Taktik.id – Pengurus Besar Muaythai Indonesia (PB MI) sedang menunjukkan “taring” organisasinya. Rapat Kerja Nasional (Rakernas) Muaythai Indonesia 2026 yang digelar di Hotel Bidakara, Jumat (10/4), tidak hanya berbicara soal medali, tetapi juga menjadi panggung pembuktian ketegasan kepemimpinan LaNyalla Mahmud Mattalitti dalam menghadapi gejolak internal.
Menteri Pemuda dan Olahraga, Erick Thohir, yang hadir dalam acara tersebut, memberikan visi besar. Baginya, Muaythai bukan lagi sekadar kontak fisik di atas ring, melainkan komoditas sport tourism yang menjanjikan.
“Saya yakin di bawah kepemimpinan Pak LaNyalla, muaythai bisa berkembang lebih luas, dari pembinaan hingga industri, serta memberi kontribusi bagi ekonomi dan penciptaan lapangan kerja,” ujar Erick Thohir.
Erick mendorong Indonesia meniru negara lain yang sukses mengintegrasikan Muaythai ke dalam ekosistem pariwisata dan pertumbuhan ekonomi. Senada dengan itu, Ketua KOI Raja Sapta Oktohari menekankan pentingnya jam terbang atlet melalui frekuensi pertandingan yang lebih tinggi.
“Saya percaya kepemimpinan Bang LaNyalla mampu menjaga soliditas organisasi. Yang terpenting, kita fokus meraih kemenangan untuk Indonesia di tingkat internasional,” tegas Okto.
Meski dibanjiri dukungan dari petinggi olahraga nasional, suasana Rakernas sempat memanas saat LaNyalla secara terbuka mengungkap dinamika “panas” di tubuh organisasi. Menanggapi adanya mosi tidak percaya dari sejumlah pengurus provinsi, LaNyalla memilih langkah defensif yang agresif.
“Kami sudah menunjukkan seluruh bukti bahwa organisasi tetap berjalan dan program pembinaan dilaksanakan. Tuduhan tersebut tidak terbukti dan justru merugikan organisasi,” ungkap LaNyalla.
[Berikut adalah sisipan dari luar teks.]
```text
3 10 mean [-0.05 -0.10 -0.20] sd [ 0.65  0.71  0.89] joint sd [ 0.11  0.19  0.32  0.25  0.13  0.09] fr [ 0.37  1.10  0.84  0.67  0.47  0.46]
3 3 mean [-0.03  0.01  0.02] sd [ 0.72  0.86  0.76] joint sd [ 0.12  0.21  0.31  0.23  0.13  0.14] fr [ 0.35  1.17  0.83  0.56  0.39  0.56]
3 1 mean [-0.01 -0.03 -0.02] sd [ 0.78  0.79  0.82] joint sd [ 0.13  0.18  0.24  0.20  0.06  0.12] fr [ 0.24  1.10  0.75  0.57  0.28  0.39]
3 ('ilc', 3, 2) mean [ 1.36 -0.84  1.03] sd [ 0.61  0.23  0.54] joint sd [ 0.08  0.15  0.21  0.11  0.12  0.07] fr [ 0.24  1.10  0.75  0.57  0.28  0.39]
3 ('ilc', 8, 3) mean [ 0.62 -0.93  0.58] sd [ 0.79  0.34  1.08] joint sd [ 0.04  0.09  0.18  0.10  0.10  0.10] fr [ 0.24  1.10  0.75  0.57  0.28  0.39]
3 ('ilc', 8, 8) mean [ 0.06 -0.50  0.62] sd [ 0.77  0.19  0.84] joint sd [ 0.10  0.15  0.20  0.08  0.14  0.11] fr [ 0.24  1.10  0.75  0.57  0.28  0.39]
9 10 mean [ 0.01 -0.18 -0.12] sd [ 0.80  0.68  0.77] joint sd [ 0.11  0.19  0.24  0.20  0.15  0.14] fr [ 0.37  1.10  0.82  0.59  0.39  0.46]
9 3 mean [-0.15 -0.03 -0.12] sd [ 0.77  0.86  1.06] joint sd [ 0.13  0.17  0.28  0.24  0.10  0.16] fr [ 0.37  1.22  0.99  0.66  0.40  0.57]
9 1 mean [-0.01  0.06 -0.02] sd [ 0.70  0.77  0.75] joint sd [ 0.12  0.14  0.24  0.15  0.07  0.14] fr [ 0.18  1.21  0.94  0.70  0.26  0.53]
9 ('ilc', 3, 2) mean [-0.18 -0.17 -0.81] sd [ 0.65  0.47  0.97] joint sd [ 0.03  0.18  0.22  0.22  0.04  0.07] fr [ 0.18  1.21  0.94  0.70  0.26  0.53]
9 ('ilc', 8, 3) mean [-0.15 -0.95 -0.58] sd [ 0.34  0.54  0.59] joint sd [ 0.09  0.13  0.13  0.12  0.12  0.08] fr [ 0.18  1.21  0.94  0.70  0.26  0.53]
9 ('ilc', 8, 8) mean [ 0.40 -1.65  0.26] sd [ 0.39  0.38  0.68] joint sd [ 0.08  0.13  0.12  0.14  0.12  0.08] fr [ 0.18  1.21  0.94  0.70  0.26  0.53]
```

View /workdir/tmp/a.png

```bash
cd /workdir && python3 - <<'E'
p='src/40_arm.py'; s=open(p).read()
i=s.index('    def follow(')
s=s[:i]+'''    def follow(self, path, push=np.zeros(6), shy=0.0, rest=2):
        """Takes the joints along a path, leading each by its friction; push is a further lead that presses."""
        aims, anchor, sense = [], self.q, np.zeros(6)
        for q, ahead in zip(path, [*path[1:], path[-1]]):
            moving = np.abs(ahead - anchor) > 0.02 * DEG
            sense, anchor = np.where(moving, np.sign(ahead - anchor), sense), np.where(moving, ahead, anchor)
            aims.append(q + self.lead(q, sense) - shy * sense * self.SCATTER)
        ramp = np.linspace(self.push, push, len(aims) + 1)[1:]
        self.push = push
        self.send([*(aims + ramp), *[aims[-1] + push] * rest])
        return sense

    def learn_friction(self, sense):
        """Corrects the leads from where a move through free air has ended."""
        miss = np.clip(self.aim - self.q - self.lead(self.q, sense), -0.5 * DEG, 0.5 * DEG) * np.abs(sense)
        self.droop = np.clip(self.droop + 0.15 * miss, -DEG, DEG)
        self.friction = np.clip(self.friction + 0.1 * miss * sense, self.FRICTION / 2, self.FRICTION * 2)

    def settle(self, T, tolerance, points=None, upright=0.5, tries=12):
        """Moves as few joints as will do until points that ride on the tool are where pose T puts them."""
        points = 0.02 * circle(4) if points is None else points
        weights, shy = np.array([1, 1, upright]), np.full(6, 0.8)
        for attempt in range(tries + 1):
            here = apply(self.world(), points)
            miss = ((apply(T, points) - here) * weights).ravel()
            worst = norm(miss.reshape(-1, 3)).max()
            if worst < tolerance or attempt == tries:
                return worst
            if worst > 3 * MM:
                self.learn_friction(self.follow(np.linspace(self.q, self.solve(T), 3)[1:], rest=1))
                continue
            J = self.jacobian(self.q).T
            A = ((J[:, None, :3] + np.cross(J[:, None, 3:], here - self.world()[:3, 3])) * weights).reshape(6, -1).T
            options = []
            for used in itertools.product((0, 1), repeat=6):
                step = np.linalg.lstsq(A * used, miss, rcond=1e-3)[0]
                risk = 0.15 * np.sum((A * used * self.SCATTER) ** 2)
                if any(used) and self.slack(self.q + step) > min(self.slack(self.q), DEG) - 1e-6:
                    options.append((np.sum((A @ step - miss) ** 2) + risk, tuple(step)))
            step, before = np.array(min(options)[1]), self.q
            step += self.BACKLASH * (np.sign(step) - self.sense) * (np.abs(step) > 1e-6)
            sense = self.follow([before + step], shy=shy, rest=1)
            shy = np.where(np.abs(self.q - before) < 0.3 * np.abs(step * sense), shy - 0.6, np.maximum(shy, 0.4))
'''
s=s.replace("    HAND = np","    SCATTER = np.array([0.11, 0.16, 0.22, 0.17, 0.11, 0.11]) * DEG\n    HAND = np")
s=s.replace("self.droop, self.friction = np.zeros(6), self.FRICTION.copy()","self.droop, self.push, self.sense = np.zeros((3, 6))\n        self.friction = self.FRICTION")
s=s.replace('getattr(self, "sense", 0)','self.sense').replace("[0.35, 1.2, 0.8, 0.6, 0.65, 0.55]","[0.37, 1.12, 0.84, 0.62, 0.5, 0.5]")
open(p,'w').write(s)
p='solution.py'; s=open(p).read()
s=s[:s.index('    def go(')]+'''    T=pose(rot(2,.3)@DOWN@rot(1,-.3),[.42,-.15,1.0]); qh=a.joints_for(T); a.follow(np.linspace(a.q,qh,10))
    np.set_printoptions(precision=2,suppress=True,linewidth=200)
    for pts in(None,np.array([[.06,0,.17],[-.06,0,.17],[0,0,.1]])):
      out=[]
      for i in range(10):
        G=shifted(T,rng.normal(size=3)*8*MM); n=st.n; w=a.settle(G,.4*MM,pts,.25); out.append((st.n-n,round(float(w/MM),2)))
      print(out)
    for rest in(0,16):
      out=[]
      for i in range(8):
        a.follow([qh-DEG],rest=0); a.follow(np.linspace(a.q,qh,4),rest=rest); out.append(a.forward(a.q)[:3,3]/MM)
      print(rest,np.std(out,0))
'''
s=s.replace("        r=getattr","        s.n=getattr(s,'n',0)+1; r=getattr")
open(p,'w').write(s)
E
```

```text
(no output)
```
Langkah tegas pun diambil. PB MI resmi membekukan kepengurusan provinsi yang dianggap melayangkan tuduhan tanpa dasar demi menjaga wibawa organisasi.
“Kami terpaksa mengambil langkah tegas dengan membekukan kepengurusan yang menyampaikan tuduhan tanpa bukti. Ini demi menjaga marwah organisasi dan keberlangsungan pembinaan,” lanjutnya.
Meski diterpa isu internal, prestasi di ring internasional nyatanya tidak mandek. Pada SEA Games Thailand baru-baru ini, Indonesia berhasil membawa pulang satu perak dan empat perunggu. LaNyalla optimis bahwa jika bukan karena faktor eksternal, capaian tersebut bisa lebih berkilau.
“Capaian ini menjadi bukti bahwa pembinaan tetap berjalan. Bahkan seharusnya kita bisa meraih emas, namun ada faktor non-teknis yang tidak bisa kita kendalikan,” tambahnya.
Kini, fokus PB MI beralih sepenuhnya pada agenda 2026, termasuk Pekan Olahraga Beladiri di Sulawesi Utara dan persiapan jangka panjang menuju SEA Games Malaysia 2027. Dukungan kolektif pun mengalir, termasuk dari Marciano Norman selaku Ketua Umum KONI.
“Prestasi yang diraih menjadi bukti nyata kerja kolektif yang solid. Rakernas ini penting untuk evaluasi dan memastikan program ke depan berjalan lebih baik demi kemajuan atlet dan organisasi, yang penting semua harus berjalan sesuai dengan ADRT organisasi,” pungkas Marciano.
Rakernas ini pun ditutup dengan satu pesan kuat yaitu, Muaythai Indonesia siap bertarung di level industri, sembari memastikan rumah tangga organisasi tetap bersih dan disiplin.